Что Ришельевская с Полицейской – стали Ленина с Люксембург, я знал. А теперь оказалось, что две эти улицы образуют угол. Я пошел по широкой дуге, постепенно приближаясь к нему, прочесывая квартал за кварталом, открывая каждую калитку, не пропуская ни одной подворотни, заглядывая во все дворы подряд. Я отчетливо помнил окна, перила, лестницы, стол, платан, хотя фотографий у меня с собой не было, они остались в альбоме.
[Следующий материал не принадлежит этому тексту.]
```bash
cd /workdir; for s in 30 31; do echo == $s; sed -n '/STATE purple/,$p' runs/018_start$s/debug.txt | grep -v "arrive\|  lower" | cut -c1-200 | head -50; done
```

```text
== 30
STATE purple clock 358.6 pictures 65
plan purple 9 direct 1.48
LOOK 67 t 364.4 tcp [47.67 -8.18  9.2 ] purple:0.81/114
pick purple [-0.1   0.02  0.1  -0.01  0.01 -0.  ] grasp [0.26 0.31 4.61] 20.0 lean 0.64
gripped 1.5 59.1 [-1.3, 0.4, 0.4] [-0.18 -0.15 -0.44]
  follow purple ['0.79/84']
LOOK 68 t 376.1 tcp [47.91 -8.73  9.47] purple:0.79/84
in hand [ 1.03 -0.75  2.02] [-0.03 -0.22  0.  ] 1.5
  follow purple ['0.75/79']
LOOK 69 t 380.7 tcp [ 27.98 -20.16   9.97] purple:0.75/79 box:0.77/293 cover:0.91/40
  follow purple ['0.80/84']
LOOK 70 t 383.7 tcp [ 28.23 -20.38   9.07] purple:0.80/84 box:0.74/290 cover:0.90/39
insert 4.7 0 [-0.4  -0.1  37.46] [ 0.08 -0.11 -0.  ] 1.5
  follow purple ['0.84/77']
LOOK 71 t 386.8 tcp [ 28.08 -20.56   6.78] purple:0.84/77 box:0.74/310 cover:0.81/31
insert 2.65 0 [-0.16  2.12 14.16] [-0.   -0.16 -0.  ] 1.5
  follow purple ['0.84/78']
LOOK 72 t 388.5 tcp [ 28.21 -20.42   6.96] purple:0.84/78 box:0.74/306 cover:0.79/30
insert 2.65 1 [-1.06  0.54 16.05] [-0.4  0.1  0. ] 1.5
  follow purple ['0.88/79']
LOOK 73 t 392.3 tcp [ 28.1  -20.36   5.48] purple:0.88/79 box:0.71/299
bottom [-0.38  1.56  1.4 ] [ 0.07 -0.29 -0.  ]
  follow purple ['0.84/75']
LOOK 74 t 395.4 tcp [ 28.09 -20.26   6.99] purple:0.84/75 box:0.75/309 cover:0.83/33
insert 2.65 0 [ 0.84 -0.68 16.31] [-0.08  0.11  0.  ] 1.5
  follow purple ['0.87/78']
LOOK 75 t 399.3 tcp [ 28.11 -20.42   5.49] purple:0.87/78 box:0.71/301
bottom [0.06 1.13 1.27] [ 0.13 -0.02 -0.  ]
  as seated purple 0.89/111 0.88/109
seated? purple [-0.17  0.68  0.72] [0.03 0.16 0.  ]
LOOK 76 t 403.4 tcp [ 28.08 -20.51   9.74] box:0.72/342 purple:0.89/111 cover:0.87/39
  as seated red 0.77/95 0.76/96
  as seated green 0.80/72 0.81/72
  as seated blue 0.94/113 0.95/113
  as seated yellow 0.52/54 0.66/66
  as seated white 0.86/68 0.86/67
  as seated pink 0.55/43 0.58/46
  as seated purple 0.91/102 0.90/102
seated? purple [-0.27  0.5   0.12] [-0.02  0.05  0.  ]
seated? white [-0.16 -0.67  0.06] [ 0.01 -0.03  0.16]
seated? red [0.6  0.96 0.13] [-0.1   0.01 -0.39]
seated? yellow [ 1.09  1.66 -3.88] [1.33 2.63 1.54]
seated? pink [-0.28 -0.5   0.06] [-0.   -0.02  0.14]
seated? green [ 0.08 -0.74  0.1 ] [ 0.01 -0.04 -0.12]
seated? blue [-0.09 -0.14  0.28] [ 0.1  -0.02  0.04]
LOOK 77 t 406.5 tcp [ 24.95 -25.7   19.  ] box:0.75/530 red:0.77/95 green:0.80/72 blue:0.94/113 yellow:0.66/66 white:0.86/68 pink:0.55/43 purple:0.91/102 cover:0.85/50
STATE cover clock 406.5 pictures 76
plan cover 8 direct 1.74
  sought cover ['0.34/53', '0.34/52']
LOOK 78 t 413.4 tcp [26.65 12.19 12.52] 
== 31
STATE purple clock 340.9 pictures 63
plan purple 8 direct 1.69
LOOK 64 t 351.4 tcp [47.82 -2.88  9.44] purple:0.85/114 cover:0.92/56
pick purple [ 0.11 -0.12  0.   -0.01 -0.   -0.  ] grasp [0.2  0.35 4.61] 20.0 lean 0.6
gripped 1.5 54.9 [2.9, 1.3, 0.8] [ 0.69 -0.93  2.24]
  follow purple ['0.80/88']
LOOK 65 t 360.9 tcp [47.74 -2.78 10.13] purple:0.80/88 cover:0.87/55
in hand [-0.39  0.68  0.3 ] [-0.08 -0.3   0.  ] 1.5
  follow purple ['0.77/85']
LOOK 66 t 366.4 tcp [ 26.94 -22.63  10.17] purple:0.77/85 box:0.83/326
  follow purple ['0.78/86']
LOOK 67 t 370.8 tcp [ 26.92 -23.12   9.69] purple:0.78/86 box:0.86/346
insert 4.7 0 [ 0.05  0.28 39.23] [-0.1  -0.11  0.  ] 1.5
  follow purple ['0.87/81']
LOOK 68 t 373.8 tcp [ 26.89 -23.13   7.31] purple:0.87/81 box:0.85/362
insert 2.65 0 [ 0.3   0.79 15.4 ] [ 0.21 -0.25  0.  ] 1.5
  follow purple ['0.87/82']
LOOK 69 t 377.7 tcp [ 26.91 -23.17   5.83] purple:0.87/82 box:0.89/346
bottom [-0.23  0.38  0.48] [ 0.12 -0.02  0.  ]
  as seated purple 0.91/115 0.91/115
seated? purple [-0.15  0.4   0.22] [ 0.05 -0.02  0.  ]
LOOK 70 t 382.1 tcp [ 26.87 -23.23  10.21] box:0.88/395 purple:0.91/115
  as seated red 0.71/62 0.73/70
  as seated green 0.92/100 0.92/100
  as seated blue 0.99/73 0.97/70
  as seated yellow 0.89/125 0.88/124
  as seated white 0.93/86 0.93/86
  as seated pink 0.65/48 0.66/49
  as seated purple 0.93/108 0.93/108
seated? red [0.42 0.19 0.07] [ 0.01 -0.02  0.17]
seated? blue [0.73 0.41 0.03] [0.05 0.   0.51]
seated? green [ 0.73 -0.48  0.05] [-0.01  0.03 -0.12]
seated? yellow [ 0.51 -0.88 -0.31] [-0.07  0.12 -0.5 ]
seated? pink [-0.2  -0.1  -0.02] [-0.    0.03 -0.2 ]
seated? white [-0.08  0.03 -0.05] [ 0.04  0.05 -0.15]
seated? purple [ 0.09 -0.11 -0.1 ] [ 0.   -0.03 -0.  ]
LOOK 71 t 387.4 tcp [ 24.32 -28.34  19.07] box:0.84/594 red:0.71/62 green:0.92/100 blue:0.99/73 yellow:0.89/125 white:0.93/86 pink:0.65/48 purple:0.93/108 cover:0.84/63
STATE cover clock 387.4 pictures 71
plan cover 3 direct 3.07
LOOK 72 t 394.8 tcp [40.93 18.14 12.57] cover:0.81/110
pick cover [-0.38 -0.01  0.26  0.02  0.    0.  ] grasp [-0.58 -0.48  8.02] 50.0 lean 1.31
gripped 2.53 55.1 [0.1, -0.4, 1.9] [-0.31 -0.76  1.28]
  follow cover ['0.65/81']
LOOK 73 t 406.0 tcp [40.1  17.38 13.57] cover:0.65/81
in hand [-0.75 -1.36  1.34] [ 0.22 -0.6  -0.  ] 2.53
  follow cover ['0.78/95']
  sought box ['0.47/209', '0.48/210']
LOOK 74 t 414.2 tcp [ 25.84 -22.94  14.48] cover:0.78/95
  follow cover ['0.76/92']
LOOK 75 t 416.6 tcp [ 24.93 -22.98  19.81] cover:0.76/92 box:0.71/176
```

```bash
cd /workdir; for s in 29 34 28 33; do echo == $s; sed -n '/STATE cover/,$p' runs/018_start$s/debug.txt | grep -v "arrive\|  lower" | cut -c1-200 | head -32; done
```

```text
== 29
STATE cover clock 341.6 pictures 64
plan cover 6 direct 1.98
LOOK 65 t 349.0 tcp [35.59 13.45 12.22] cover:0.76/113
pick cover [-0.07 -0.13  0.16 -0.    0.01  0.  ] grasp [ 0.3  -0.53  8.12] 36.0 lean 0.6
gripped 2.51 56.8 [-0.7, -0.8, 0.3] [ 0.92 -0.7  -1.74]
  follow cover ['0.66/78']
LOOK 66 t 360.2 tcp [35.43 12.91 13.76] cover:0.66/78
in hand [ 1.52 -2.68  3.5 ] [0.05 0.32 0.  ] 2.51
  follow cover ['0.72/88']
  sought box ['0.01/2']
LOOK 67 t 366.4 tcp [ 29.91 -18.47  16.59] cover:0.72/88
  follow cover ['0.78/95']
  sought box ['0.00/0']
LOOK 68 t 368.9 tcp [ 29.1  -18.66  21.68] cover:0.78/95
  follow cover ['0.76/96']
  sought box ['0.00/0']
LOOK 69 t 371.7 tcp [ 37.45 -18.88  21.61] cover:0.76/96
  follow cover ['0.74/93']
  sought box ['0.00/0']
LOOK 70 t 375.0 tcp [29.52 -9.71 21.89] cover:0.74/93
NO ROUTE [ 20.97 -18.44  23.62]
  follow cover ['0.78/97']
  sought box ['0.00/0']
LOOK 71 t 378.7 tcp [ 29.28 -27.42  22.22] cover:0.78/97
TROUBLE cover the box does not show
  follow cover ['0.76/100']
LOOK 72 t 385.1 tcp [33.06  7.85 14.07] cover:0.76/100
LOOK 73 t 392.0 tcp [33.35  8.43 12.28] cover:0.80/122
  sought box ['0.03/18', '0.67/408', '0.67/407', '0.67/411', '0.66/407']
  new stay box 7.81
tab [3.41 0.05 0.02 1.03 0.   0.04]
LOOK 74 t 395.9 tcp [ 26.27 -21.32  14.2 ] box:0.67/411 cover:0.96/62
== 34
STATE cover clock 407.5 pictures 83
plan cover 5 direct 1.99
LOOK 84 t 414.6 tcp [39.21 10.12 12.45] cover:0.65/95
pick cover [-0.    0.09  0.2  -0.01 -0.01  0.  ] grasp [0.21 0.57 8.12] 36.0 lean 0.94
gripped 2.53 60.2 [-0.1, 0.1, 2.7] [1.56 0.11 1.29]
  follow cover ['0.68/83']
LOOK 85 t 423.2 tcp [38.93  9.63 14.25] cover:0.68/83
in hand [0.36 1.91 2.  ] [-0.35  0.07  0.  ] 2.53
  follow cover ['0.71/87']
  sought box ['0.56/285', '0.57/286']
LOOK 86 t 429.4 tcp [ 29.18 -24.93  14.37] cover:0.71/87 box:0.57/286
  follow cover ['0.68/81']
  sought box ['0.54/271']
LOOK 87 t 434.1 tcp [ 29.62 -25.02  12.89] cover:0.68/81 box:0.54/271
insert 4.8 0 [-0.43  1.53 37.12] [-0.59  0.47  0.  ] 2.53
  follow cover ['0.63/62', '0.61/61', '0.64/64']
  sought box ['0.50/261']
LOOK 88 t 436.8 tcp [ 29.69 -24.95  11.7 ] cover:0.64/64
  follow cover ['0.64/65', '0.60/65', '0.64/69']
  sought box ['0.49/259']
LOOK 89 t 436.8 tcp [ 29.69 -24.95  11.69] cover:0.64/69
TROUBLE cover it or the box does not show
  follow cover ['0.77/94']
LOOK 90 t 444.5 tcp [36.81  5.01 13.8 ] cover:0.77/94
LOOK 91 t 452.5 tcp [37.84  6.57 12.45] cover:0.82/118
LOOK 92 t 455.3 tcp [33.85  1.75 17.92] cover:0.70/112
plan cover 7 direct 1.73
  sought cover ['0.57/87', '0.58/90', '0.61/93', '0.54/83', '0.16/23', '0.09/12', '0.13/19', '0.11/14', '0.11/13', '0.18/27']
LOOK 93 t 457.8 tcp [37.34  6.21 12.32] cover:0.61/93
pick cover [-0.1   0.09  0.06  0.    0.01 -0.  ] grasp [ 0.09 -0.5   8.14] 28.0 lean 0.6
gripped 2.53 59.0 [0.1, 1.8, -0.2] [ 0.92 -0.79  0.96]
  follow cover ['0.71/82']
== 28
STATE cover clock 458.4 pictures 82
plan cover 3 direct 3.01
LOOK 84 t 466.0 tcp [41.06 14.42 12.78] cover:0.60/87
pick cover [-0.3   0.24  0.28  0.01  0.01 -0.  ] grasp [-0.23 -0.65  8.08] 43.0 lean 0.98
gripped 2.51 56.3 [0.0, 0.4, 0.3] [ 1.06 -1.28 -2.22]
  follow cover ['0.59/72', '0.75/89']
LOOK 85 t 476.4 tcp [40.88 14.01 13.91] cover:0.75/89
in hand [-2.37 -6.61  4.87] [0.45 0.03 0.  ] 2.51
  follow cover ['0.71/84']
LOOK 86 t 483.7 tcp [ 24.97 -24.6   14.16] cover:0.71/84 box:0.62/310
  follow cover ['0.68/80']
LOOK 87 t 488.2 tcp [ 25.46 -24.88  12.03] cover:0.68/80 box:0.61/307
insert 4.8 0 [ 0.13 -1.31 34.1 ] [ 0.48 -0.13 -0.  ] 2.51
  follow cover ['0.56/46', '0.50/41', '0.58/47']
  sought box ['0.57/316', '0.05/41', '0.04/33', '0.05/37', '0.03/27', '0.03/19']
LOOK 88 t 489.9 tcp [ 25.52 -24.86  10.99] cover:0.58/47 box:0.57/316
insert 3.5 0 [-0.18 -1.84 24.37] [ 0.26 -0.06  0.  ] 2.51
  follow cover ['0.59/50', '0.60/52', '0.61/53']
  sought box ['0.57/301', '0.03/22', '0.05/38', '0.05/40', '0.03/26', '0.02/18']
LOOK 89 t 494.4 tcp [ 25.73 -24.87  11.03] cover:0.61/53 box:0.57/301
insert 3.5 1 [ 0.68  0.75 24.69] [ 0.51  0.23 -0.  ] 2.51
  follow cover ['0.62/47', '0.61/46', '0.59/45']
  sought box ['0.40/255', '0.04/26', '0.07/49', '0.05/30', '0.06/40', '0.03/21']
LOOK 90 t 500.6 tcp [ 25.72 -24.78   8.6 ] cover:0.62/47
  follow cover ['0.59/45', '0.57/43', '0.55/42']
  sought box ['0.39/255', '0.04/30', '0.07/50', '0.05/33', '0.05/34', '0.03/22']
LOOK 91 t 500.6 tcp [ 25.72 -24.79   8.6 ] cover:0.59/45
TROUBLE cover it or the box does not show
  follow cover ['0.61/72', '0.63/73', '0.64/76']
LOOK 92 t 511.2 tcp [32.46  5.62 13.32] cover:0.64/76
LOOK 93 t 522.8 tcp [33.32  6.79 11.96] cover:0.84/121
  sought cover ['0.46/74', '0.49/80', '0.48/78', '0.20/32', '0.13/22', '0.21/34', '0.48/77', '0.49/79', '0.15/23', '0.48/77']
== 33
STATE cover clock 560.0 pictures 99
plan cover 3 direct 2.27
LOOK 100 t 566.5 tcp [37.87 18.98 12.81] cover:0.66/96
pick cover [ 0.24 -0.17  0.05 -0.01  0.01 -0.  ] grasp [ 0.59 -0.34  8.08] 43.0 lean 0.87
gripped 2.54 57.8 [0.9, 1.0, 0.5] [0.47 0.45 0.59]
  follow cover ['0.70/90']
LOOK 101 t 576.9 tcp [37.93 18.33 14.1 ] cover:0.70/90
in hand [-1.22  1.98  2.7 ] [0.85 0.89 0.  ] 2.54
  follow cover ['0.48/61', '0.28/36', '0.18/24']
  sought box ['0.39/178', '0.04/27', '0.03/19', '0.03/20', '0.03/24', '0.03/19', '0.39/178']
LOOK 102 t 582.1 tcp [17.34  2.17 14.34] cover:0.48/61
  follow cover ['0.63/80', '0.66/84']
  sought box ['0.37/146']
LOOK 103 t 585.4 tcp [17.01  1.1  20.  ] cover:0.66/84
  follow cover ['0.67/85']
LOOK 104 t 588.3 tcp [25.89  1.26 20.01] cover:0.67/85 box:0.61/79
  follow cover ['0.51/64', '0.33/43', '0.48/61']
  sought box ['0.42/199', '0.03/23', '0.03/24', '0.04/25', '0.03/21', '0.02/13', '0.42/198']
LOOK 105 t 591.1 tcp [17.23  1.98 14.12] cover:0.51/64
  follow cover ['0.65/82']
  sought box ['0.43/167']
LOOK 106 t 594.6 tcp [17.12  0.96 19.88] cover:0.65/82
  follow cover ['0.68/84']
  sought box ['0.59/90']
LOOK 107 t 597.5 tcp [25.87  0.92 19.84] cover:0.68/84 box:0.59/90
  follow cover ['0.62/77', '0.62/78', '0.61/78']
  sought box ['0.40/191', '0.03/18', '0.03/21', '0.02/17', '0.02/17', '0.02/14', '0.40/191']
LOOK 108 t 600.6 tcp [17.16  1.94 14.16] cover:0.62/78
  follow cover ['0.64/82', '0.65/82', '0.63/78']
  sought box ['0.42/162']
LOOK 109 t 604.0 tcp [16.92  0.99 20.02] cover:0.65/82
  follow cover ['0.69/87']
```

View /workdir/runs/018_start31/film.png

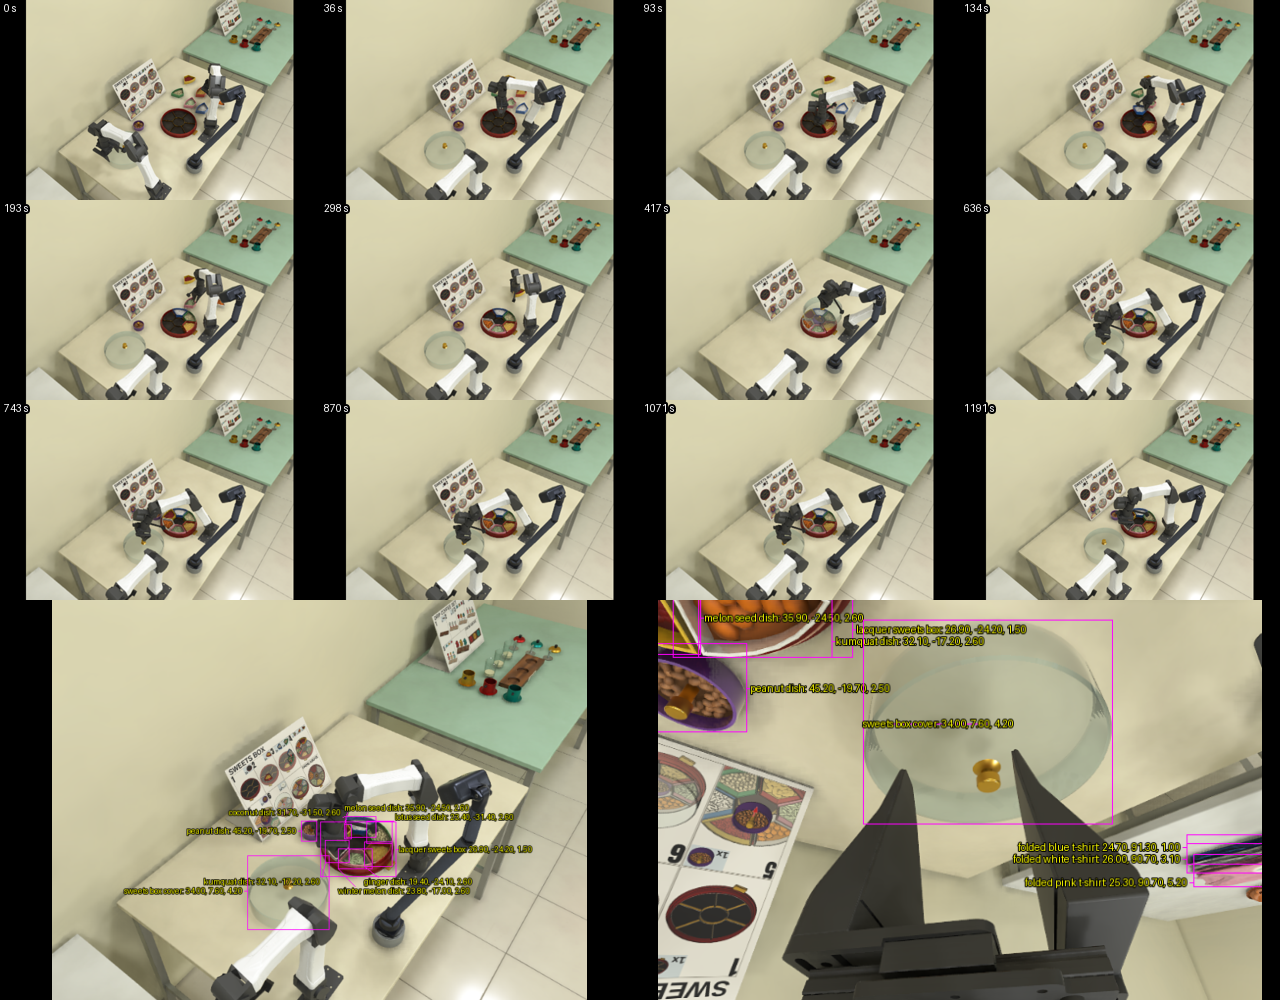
Ничего похожего не нашлось. За две недели я убедился, что моего двора тут нет. Разве что попался один – на самой Ришельевской, с платаном, таким огромным, что торчал над крышей и виден был с улицы, как будто дом нанизан на кривой шишковатый ствол. Стол вроде тоже стоял там же, хотя стал гораздо меньше. Но дом не похож совсем: вместо широких веранд по стенам вокруг двора тянулись строительные леса, ветхие, шаткие, кажется, много лет назад тут устроенные зачем-то, да и брошенные навсегда.

И все-таки это был единственный двор, куда я вернулся второй раз.

За столом под платаном сидели два небритых дядьки лет пятидесяти в застиранных офицерских гимнастерках неопределенного светло-бурого цвета, без погон, с закатанными рукавами. Перед ними стоял трехлитровый баллон желтоватого разливного портвейна в окружении кое-какой закуски, среди которой выделялась вываленная прямо на стол живописная груда свежих огурцов.

– Здесь ничего не сдается, – сказал мне один из дядек, едва я показался из подворотни.

– А я ничего и не снимаю, – ответил я, улыбаясь по возможности приветливо. – Просто смотрю. Нельзя?

– Что-то ты неделю уже гуляешь тут. Кого ищем? Чего потерял-то?

Я объяснил. Ну да, а что такого? Ищу дом, в котором родилась моя бабушка. Она тут росла, пока не уехала в Москву поступать в консерваторию. А родители и сестры ее остались. Вот. И потом, ранней весной сорок первого года, она сюда вернулась совсем уже на сносях и в марте здесь родила мою мать.

– Как фамилия-то? – поинтересовался дядька, по-прежнему не очень дружелюбно.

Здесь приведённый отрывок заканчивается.